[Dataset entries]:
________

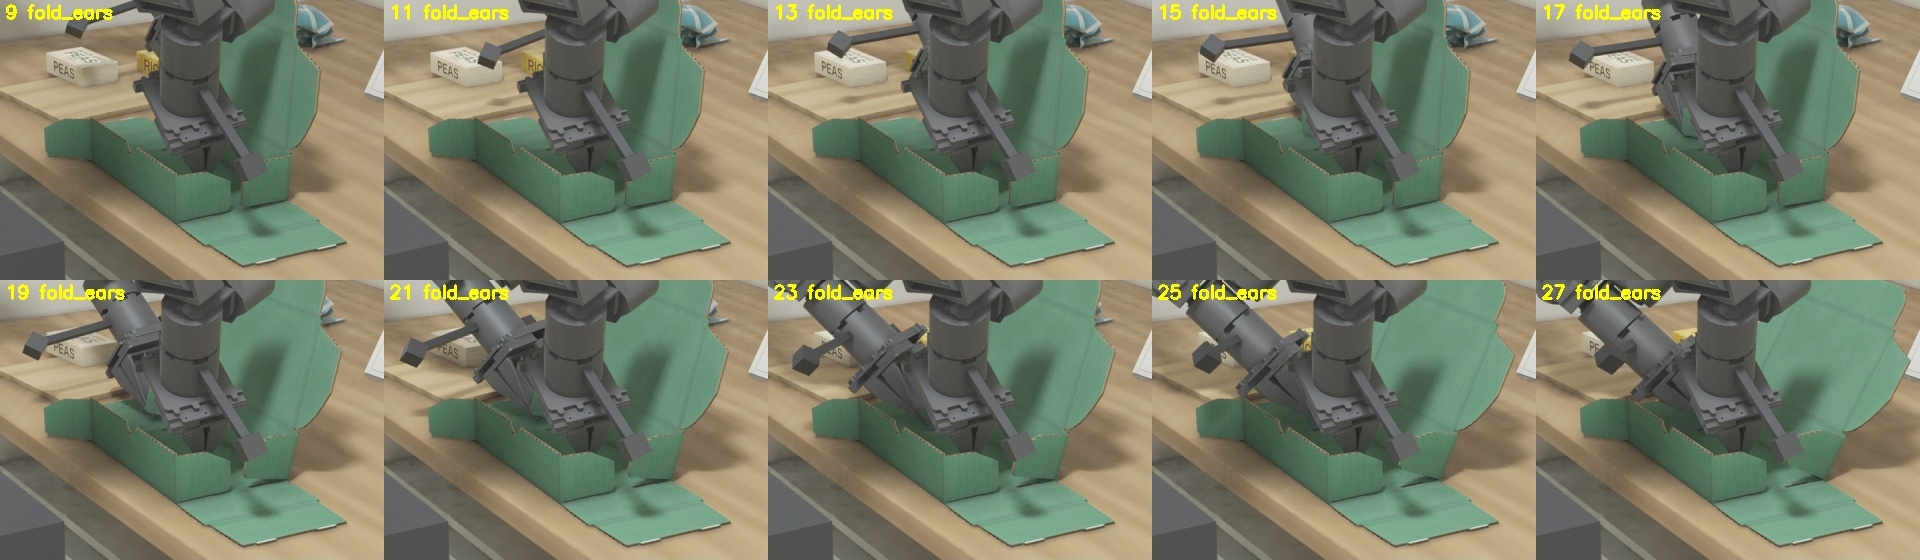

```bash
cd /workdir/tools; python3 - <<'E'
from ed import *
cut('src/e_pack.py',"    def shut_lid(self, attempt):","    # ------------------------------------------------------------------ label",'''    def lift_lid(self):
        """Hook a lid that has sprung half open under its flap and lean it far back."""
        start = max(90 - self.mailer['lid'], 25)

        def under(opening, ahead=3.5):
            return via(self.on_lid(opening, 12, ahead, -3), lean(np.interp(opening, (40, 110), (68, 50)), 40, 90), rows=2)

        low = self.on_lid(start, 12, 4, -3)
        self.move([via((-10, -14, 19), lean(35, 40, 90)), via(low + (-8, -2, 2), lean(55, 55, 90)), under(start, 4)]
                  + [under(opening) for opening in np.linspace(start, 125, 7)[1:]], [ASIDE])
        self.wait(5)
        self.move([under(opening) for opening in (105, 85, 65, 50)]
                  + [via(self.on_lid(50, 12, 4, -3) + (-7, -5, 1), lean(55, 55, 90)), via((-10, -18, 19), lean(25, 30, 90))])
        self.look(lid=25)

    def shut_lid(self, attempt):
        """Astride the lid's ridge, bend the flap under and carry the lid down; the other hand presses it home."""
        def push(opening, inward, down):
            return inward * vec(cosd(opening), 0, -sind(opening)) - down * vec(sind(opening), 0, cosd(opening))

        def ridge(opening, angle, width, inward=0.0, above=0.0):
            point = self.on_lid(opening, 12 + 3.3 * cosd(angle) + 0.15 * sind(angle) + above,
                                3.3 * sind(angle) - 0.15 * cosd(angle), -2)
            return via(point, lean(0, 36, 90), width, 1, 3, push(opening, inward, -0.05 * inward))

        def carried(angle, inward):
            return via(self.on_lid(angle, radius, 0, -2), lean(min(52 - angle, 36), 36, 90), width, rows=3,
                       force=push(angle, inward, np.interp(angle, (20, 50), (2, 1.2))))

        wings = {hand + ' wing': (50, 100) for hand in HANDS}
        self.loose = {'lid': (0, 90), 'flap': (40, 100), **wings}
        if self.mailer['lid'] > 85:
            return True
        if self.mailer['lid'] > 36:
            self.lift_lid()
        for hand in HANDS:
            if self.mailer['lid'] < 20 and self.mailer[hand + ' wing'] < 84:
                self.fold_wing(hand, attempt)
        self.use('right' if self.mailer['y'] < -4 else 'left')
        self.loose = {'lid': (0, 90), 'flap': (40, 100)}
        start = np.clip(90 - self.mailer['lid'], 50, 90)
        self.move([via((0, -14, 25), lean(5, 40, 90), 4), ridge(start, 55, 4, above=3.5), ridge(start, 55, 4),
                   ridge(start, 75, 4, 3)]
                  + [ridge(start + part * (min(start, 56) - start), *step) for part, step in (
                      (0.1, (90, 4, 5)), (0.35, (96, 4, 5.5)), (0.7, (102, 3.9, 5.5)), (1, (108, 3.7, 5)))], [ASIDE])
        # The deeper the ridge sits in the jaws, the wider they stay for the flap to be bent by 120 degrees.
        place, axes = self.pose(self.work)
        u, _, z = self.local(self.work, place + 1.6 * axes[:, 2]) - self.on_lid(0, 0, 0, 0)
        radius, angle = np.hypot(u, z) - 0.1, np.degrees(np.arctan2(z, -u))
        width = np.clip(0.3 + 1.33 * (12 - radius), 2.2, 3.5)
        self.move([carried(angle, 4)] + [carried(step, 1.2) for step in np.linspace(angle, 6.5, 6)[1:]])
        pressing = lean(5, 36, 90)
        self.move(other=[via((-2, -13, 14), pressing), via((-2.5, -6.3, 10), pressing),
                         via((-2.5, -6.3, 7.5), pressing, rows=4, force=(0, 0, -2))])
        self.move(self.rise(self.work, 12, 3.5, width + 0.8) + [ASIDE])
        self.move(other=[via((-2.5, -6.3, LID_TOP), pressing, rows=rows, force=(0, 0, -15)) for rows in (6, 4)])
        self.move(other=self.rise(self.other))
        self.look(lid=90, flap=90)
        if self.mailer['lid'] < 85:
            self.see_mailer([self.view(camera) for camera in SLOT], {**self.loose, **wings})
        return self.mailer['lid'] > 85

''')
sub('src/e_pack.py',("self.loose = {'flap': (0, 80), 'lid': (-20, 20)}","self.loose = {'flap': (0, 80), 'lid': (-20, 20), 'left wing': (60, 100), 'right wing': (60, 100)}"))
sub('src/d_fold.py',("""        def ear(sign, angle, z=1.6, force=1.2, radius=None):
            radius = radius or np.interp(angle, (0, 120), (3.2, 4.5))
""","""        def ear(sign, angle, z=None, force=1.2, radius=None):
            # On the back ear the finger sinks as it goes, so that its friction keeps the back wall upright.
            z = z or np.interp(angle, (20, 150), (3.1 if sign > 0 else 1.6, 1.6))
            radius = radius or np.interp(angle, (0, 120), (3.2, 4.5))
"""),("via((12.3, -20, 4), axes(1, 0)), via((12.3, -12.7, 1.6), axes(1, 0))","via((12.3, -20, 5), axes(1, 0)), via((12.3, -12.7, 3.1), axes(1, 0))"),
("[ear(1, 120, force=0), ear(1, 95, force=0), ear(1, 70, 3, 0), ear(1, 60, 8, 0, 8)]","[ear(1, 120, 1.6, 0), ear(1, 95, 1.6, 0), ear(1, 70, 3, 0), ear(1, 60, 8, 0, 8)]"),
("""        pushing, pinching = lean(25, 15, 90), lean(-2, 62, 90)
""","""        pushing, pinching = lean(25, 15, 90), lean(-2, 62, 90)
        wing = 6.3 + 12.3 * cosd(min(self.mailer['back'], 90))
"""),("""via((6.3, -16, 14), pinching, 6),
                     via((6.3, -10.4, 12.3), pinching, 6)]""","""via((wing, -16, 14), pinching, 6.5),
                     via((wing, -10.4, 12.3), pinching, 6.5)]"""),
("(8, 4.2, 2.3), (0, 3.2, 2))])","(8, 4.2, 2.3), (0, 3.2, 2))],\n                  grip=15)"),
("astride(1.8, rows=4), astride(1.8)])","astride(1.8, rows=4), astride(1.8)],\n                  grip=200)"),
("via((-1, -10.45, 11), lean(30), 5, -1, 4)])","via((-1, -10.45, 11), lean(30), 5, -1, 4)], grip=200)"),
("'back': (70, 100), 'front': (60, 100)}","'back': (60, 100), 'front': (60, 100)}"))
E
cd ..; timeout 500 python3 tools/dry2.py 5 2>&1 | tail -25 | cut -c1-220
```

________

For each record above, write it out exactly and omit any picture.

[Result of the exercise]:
```bash
cd /workdir/tools; python3 - <<'E'
from ed import *
cut('src/e_pack.py',"    def shut_lid(self, attempt):","    # ------------------------------------------------------------------ label",'''    def lift_lid(self):
        """Hook a lid that has sprung half open under its flap and lean it far back."""
        start = max(90 - self.mailer['lid'], 25)

        def under(opening, ahead=3.5):
            return via(self.on_lid(opening, 12, ahead, -3), lean(np.interp(opening, (40, 110), (68, 50)), 40, 90), rows=2)

        low = self.on_lid(start, 12, 4, -3)
        self.move([via((-10, -14, 19), lean(35, 40, 90)), via(low + (-8, -2, 2), lean(55, 55, 90)), under(start, 4)]
                  + [under(opening) for opening in np.linspace(start, 125, 7)[1:]], [ASIDE])
        self.wait(5)
        self.move([under(opening) for opening in (105, 85, 65, 50)]
                  + [via(self.on_lid(50, 12, 4, -3) + (-7, -5, 1), lean(55, 55, 90)), via((-10, -18, 19), lean(25, 30, 90))])
        self.look(lid=25)

    def shut_lid(self, attempt):
        """Astride the lid's ridge, bend the flap under and carry the lid down; the other hand presses it home."""
        def push(opening, inward, down):
            return inward * vec(cosd(opening), 0, -sind(opening)) - down * vec(sind(opening), 0, cosd(opening))

        def ridge(opening, angle, width, inward=0.0, above=0.0):
            point = self.on_lid(opening, 12 + 3.3 * cosd(angle) + 0.15 * sind(angle) + above,
                                3.3 * sind(angle) - 0.15 * cosd(angle), -2)
            return via(point, lean(0, 36, 90), width, 1, 3, push(opening, inward, -0.05 * inward))

        def carried(angle, inward):
            return via(self.on_lid(angle, radius, 0, -2), lean(min(52 - angle, 36), 36, 90), width, rows=3,
                       force=push(angle, inward, np.interp(angle, (20, 50), (2, 1.2))))

        wings = {hand + ' wing': (50, 100) for hand in HANDS}
        self.loose = {'lid': (0, 90), 'flap': (40, 100), **wings}
        if self.mailer['lid'] > 85:
            return True
        if self.mailer['lid'] > 36:
            self.lift_lid()
        for hand in HANDS:
            if self.mailer['lid'] < 20 and self.mailer[hand + ' wing'] < 84:
                self.fold_wing(hand, attempt)
        self.use('right' if self.mailer['y'] < -4 else 'left')
        self.loose = {'lid': (0, 90), 'flap': (40, 100)}
        start = np.clip(90 - self.mailer['lid'], 50, 90)
        self.move([via((0, -14, 25), lean(5, 40, 90), 4), ridge(start, 55, 4, above=3.5), ridge(start, 55, 4),
                   ridge(start, 75, 4, 3)]
                  + [ridge(start + part * (min(start, 56) - start), *step) for part, step in (
                      (0.1, (90, 4, 5)), (0.35, (96, 4, 5.5)), (0.7, (102, 3.9, 5.5)), (1, (108, 3.7, 5)))], [ASIDE])
        # The deeper the ridge sits in the jaws, the wider they stay for the flap to be bent by 120 degrees.
        place, axes = self.pose(self.work)
        u, _, z = self.local(self.work, place + 1.6 * axes[:, 2]) - self.on_lid(0, 0, 0, 0)
        radius, angle = np.hypot(u, z) - 0.1, np.degrees(np.arctan2(z, -u))
        width = np.clip(0.3 + 1.33 * (12 - radius), 2.2, 3.5)
        self.move([carried(angle, 4)] + [carried(step, 1.2) for step in np.linspace(angle, 6.5, 6)[1:]])
        pressing = lean(5, 36, 90)
        self.move(other=[via((-2, -13, 14), pressing), via((-2.5, -6.3, 10), pressing),
                         via((-2.5, -6.3, 7.5), pressing, rows=4, force=(0, 0, -2))])
        self.move(self.rise(self.work, 12, 3.5, width + 0.8) + [ASIDE])
        self.move(other=[via((-2.5, -6.3, LID_TOP), pressing, rows=rows, force=(0, 0, -15)) for rows in (6, 4)])
        self.move(other=self.rise(self.other))
        self.look(lid=90, flap=90)
        if self.mailer['lid'] < 85:
            self.see_mailer([self.view(camera) for camera in SLOT], {**self.loose, **wings})
        return self.mailer['lid'] > 85

''')
sub('src/e_pack.py',("self.loose = {'flap': (0, 80), 'lid': (-20, 20)}","self.loose = {'flap': (0, 80), 'lid': (-20, 20), 'left wing': (60, 100), 'right wing': (60, 100)}"))
sub('src/d_fold.py',("""        def ear(sign, angle, z=1.6, force=1.2, radius=None):
            radius = radius or np.interp(angle, (0, 120), (3.2, 4.5))
""","""        def ear(sign, angle, z=None, force=1.2, radius=None):
            # On the back ear the finger sinks as it goes, so that its friction keeps the back wall upright.
            z = z or np.interp(angle, (20, 150), (3.1 if sign > 0 else 1.6, 1.6))
            radius = radius or np.interp(angle, (0, 120), (3.2, 4.5))
"""),("via((12.3, -20, 4), axes(1, 0)), via((12.3, -12.7, 1.6), axes(1, 0))","via((12.3, -20, 5), axes(1, 0)), via((12.3, -12.7, 3.1), axes(1, 0))"),
("[ear(1, 120, force=0), ear(1, 95, force=0), ear(1, 70, 3, 0), ear(1, 60, 8, 0, 8)]","[ear(1, 120, 1.6, 0), ear(1, 95, 1.6, 0), ear(1, 70, 3, 0), ear(1, 60, 8, 0, 8)]"),
("""        pushing, pinching = lean(25, 15, 90), lean(-2, 62, 90)
""","""        pushing, pinching = lean(25, 15, 90), lean(-2, 62, 90)
        wing = 6.3 + 12.3 * cosd(min(self.mailer['back'], 90))
"""),("""via((6.3, -16, 14), pinching, 6),
                     via((6.3, -10.4, 12.3), pinching, 6)]""","""via((wing, -16, 14), pinching, 6.5),
                     via((wing, -10.4, 12.3), pinching, 6.5)]"""),
("(8, 4.2, 2.3), (0, 3.2, 2))])","(8, 4.2, 2.3), (0, 3.2, 2))],\n                  grip=15)"),
("astride(1.8, rows=4), astride(1.8)])","astride(1.8, rows=4), astride(1.8)],\n                  grip=200)"),
("via((-1, -10.45, 11), lean(30), 5, -1, 4)])","via((-1, -10.45, 11), lean(30), 5, -1, 4)], grip=200)"),
("'back': (70, 100), 'front': (60, 100)}","'back': (60, 100), 'front': (60, 100)}"))
E
cd ..; timeout 500 python3 tools/dry2.py 5 2>&1 | tail -25 | cut -c1-220
```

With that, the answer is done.